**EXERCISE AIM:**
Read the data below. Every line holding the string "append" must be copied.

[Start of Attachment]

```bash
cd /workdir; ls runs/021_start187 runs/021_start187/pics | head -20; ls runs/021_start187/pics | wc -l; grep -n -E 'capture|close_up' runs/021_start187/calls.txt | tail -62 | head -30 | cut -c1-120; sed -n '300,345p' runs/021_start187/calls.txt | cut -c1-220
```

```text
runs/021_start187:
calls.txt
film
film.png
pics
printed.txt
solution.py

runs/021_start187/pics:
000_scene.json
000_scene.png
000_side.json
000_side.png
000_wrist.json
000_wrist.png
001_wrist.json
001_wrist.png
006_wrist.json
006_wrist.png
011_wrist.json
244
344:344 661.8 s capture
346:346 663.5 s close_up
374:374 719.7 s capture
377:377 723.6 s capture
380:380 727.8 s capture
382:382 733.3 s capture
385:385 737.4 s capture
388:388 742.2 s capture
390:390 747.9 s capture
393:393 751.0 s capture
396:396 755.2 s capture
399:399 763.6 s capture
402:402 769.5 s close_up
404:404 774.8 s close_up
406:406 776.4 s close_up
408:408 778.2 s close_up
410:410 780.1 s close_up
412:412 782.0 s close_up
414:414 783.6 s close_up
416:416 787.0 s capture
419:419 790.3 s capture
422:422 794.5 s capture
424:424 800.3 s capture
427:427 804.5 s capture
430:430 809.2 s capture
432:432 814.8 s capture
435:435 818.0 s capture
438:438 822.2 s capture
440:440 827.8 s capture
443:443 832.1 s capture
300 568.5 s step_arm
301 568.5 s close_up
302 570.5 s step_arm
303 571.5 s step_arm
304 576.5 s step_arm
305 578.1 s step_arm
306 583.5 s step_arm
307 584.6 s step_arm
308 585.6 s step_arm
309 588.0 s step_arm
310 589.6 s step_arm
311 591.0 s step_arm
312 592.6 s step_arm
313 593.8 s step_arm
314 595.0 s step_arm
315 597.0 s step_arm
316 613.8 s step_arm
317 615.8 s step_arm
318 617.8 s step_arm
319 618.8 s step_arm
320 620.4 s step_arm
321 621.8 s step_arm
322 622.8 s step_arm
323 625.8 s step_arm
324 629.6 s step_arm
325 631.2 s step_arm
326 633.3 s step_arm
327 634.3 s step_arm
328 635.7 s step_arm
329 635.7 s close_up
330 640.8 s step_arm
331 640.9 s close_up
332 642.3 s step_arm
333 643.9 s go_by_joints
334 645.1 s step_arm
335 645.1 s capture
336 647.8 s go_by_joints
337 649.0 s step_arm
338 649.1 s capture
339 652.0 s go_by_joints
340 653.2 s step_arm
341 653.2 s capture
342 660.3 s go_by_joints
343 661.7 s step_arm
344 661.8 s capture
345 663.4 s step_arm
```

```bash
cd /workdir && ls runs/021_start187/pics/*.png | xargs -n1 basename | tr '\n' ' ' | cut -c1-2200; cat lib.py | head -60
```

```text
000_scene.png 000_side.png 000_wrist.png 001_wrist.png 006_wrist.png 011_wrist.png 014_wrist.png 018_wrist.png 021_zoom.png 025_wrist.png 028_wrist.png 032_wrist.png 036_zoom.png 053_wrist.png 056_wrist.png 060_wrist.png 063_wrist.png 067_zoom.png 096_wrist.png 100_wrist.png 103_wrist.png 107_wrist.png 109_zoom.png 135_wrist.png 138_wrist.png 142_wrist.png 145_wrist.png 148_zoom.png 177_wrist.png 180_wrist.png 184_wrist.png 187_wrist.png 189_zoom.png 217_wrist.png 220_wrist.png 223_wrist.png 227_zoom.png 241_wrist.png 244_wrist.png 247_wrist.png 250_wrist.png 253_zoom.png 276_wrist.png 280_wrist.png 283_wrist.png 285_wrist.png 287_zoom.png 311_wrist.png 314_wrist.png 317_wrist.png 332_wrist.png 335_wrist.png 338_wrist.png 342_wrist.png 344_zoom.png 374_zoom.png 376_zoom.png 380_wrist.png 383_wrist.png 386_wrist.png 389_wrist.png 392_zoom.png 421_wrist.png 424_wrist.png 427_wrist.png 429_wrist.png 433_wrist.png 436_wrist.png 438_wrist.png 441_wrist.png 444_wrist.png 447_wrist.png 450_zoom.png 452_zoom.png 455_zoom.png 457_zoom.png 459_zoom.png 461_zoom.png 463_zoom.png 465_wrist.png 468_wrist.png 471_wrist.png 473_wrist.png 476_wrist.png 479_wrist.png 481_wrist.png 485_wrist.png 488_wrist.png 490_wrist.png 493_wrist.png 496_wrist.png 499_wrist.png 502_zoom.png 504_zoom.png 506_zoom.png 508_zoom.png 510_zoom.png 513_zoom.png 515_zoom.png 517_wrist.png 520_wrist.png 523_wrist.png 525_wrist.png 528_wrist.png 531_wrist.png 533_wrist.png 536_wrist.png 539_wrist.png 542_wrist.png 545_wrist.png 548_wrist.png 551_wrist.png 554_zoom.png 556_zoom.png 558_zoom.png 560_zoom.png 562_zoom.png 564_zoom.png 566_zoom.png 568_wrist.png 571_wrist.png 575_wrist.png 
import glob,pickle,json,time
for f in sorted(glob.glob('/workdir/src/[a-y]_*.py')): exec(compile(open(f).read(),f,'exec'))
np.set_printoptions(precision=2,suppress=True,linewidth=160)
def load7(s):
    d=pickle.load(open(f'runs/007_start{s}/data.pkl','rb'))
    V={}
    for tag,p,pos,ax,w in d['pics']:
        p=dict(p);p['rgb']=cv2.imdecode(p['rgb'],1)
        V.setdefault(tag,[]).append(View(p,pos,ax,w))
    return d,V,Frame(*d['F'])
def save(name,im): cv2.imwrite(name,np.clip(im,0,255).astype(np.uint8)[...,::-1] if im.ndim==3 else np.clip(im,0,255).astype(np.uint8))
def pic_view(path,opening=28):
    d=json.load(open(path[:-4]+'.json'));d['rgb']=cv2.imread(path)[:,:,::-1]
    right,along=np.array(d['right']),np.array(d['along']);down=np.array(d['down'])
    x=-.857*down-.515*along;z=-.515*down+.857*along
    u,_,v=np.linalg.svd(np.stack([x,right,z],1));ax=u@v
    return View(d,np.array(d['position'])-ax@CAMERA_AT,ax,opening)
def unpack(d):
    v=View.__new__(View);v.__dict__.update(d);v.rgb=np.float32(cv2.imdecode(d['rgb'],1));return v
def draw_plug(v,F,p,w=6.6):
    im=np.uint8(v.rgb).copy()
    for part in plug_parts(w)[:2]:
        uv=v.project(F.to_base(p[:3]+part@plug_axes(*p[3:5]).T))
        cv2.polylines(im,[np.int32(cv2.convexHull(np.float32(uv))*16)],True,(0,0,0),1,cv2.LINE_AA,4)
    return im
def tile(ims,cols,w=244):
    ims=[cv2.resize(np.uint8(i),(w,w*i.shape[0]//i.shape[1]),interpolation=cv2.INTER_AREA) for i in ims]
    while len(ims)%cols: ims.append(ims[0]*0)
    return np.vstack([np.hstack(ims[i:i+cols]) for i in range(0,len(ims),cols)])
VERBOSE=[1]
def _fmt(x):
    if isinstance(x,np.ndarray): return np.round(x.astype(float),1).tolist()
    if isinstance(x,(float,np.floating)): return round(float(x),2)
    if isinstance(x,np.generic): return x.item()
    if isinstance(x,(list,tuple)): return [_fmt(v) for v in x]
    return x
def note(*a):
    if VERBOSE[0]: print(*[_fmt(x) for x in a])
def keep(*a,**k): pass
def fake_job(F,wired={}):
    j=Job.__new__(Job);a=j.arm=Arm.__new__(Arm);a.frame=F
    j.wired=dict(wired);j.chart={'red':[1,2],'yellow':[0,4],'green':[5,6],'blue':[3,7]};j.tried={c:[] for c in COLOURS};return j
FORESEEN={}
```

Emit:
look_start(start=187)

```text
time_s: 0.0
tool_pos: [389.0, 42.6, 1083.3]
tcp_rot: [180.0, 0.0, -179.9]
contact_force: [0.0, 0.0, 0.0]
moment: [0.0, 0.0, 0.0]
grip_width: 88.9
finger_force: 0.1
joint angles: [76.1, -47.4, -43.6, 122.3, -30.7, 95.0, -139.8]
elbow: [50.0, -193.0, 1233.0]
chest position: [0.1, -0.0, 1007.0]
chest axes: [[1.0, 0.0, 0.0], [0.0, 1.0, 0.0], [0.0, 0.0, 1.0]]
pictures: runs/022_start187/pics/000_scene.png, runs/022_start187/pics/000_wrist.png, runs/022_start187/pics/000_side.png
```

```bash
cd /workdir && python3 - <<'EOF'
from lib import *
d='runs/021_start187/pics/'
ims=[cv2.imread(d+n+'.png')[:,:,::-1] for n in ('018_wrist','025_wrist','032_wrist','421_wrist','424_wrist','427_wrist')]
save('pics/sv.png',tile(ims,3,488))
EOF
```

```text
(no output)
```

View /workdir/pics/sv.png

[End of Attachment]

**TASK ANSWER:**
        V.setdefault(tag,[]).append(View(p,pos,ax,w))
    while len(ims)%cols: ims.append(ims[0]*0)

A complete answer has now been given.